The first principle I proposed, however, was that since highways are clearly subsidized by governments, yet the trucks operating on them and fuel are not, that the same proportional subsidy of the total cost per tonne of cargo moved via the truck/highway mode, should be applied to the train/railways mode, so that the two modes would be equally proportionately subsidized. The first allocation from the $651M should thus go to trains/railways to subsidize to the same proportion as trucks/highways. Then the residual from the $651M would be allocated among prairie farmers on the basis of grain production as reported on income tax returns.

I had also written in the proposal, that the payouts should not be uniform each year but rather be withheld and only paid out in bad years for the Prairie region, similar to how the prior Western Grain Stabilization had operated.

I lost the argument, being an individual with an unique concept and no lobby behind me. The Crow benefit was instead paid out as a larger one time lump sum, using the concept developed decades earlier by Gilson for crop insurance, on the basis of the relative grain productivity potential of the Prairie soils and climates, to the owners of land only, with those who owned the best lands (most easily farmed efficiently) receiving the highest cash payout, and those with the most difficult soil getting the least, regardless of how productive anyone was as an individual. (Public subsidy was paid to serve stagnant capital, not to reward active productivity. Canadian taxpayers gifted a giant sum, in general to persons in the top 10% wealth.)

Then 13 years later, in the mid 1990's, a few of the persons involved in that early 1980's Crow debate were employed again on the farm supports task force at which NISA was assembled. They apparently recalled that same core idea I had delivered in writing in envelopes to them promoting the use of reported sales on farmers income tax return. One of them was later acknowledged as NISA's main creator. They cleverly added the concept of personalizing the years for triggering payouts, but unwisely required cash-strapped farmers to pay a substantial participatory premium into it (those who suffered the most were excluded.)

They also added the distortion of requiring certain classes of input expenses (mostly agchem) be deducted, but not other inputs such the wear-out of machinery.
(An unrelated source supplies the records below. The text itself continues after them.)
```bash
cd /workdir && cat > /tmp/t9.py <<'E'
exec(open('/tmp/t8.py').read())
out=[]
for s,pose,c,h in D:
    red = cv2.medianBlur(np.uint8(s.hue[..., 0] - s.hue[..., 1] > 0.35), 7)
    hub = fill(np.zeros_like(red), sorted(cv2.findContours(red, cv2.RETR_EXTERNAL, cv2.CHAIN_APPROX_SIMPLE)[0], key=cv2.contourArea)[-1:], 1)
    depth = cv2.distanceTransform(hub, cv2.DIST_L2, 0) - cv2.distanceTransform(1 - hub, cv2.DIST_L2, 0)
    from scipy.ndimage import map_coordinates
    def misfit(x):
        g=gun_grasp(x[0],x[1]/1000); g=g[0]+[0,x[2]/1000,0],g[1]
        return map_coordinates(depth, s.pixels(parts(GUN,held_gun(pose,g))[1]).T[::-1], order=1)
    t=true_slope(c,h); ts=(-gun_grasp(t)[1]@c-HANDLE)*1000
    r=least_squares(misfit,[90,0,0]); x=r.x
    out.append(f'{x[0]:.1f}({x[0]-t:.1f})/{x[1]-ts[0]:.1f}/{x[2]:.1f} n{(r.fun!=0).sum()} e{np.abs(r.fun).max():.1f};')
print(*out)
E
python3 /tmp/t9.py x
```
To further distort, they decided to discard 40% of the years, by eliminating the best and the worst years out of every five years, and gave it the Greek gods approval by calling it an "olympic" average! The result of these two unnecessary distortions is lack of predictable reliability for the common farmer, but complex manipulate-able opportunity for the accounting industry that participated in its design, for their benefit and that of their astute deep-pocketed clients. Given that the accounting game in subsidies is to receive more than one's fair share from the limited government funding pot, these distortions allow for manipulation of enterprises to game it. For example, the accounting advisors might plan for one financially disastrous year every five, to trigger a large payout, by heavily loading agchem expenses such as excess P fertilizer into that year and plant mostly a low revenue crop such as rye that is beneficially sacrificial for the rotation. Yet on the revenue side, be careful to not have any high peak year because the olympic average would just discard it in the determination of coverage level. It is very likely some of the shrewd farm accounting firms who advised these complexities have been exploiting them for their client's reward. A few farms must be doing very well from AgriStability, because most apparently feel they are not, yet the taxpayer is paying large funds that obviously are disappearing somewhere.

After all these years of its NISA to Agristability evolution, I think we should return towards an original concept. Indeed, lets focus on the public taxpayers supporting only the needs of farm kids when hardships occur, and ignore the desires of shareholders, bankers and accountants.